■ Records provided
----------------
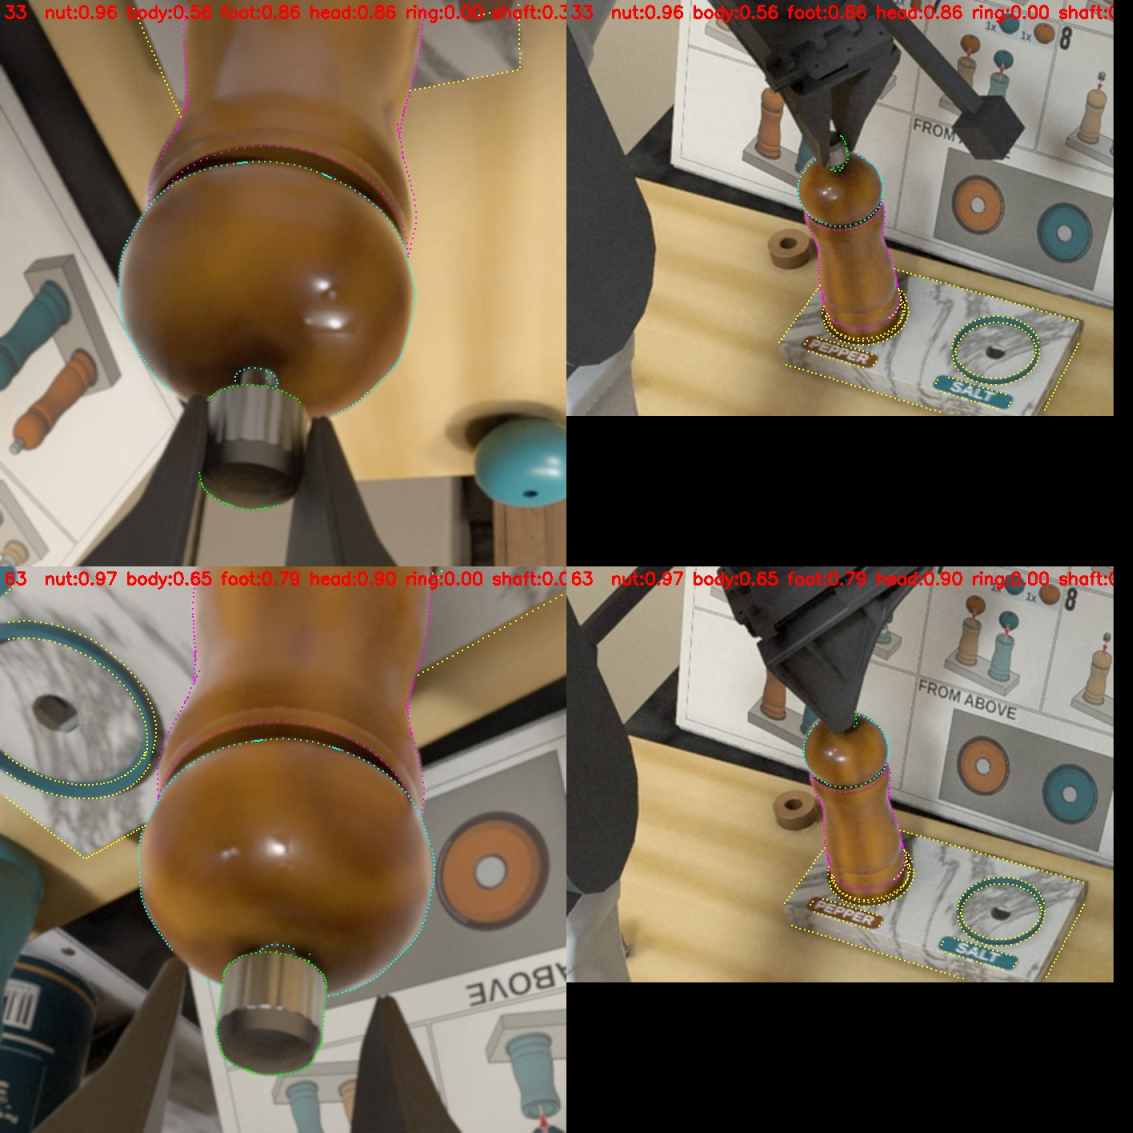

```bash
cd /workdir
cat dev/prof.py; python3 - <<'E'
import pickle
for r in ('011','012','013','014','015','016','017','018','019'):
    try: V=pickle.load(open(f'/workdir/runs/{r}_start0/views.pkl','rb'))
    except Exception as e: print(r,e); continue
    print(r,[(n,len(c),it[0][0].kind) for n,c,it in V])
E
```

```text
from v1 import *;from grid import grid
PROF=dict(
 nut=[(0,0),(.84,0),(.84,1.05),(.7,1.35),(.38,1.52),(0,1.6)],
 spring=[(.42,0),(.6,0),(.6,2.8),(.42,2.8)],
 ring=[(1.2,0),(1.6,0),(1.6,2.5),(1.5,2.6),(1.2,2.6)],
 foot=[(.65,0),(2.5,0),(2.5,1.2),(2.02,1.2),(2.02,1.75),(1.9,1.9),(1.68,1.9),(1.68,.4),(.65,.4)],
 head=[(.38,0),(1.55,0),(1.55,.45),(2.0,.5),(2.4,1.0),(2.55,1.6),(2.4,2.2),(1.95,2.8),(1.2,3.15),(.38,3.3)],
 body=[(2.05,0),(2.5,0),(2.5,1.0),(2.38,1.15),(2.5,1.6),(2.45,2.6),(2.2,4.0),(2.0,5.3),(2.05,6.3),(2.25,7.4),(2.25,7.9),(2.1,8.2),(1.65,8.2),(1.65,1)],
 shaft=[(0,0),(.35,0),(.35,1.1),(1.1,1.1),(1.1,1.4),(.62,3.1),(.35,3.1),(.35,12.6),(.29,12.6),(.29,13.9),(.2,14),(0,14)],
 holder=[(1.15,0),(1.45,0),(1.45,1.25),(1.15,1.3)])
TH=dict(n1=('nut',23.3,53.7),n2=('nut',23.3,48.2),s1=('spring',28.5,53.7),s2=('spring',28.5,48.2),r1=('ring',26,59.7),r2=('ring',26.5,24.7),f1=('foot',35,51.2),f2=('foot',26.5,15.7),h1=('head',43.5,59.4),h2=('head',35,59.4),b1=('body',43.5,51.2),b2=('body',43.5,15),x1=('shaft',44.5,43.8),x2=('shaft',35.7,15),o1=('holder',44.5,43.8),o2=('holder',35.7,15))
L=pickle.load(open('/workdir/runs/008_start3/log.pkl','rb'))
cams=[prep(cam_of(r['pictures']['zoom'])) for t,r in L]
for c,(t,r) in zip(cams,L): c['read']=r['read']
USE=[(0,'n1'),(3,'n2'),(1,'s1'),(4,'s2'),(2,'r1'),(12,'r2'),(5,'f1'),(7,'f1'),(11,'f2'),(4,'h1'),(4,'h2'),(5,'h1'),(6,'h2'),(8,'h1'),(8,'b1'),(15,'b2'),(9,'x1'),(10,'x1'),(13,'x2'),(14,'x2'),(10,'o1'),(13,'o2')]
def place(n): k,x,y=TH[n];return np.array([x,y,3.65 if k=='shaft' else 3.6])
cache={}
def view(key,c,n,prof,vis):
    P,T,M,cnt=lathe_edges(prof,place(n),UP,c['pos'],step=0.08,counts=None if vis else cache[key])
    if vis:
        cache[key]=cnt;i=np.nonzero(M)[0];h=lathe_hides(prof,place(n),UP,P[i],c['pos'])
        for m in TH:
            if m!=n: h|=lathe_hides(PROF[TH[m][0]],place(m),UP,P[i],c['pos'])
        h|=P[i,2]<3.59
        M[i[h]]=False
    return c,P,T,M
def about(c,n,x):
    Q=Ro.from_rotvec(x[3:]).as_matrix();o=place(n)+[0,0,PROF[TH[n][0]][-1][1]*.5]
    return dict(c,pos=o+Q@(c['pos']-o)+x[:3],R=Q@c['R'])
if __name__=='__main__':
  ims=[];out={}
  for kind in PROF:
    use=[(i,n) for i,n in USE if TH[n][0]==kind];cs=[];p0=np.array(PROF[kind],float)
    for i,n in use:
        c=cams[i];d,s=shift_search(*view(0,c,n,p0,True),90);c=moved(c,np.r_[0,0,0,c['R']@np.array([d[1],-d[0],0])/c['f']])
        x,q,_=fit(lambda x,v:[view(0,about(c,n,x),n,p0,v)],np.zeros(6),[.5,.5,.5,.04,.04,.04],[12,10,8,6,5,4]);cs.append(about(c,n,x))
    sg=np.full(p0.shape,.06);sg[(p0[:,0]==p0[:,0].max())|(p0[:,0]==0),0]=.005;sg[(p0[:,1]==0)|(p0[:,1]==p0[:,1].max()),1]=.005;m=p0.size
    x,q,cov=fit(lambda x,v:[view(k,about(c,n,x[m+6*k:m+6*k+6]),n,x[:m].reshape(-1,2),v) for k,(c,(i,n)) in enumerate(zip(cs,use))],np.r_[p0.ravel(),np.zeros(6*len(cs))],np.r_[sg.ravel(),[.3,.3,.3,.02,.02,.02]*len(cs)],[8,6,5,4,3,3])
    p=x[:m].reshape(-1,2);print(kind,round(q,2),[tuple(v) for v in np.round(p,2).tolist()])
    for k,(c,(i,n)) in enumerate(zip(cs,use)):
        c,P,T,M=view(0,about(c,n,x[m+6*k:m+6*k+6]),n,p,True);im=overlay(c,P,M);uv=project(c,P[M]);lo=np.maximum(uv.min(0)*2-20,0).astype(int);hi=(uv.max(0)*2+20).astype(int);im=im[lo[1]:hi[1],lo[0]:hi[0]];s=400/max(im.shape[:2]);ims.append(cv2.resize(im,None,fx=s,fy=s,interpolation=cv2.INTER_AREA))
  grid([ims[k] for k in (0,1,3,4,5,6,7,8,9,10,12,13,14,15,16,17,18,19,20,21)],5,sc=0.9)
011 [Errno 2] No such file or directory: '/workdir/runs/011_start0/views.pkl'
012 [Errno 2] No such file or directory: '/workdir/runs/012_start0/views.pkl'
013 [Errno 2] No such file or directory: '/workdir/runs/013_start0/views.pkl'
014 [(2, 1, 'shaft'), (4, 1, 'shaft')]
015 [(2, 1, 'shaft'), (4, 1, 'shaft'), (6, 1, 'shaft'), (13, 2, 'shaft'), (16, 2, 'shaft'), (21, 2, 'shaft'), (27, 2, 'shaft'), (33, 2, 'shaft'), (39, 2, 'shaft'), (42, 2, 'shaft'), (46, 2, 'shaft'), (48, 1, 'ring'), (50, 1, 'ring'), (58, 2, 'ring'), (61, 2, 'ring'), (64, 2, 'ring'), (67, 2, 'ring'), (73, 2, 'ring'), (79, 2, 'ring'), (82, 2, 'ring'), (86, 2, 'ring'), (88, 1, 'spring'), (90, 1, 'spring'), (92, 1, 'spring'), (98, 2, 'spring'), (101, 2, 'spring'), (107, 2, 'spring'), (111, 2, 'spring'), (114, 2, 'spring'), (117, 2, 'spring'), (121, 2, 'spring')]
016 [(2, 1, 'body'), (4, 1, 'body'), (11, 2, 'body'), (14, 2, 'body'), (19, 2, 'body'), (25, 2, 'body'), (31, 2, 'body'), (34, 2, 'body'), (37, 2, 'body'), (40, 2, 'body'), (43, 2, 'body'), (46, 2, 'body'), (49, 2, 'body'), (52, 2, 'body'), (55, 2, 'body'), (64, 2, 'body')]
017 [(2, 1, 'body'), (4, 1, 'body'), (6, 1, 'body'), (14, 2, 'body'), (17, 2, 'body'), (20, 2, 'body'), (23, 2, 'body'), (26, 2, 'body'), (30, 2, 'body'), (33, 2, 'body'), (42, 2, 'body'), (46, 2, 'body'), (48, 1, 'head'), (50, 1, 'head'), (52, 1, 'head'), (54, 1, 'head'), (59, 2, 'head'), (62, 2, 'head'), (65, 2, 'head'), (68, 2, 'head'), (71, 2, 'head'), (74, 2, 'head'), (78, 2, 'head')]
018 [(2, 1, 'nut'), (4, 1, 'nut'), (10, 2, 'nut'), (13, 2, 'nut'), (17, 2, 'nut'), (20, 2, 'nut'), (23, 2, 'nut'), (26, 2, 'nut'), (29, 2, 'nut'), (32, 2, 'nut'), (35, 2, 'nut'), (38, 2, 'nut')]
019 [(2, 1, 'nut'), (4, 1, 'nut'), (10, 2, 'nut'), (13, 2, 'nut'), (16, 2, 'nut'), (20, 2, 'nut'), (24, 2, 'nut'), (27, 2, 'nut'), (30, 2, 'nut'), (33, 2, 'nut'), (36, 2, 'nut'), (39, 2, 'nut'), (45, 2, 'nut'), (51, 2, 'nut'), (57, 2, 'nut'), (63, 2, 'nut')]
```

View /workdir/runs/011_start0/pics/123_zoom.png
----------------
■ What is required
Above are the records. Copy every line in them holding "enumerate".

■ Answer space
    x,q,cov=fit(lambda x,v:[view(k,about(c,n,x[m+6*k:m+6*k+6]),n,x[:m].reshape(-1,2),v) for k,(c,(i,n)) in enumerate(zip(cs,use))],np.r_[p0.ravel(),np.zeros(6*len(cs))],np.r_[sg.ravel(),[.3,.3,.3,.02,.02,.02]*len(cs)],[8,6,5,4,3,3])
    for k,(c,(i,n)) in enumerate(zip(cs,use)):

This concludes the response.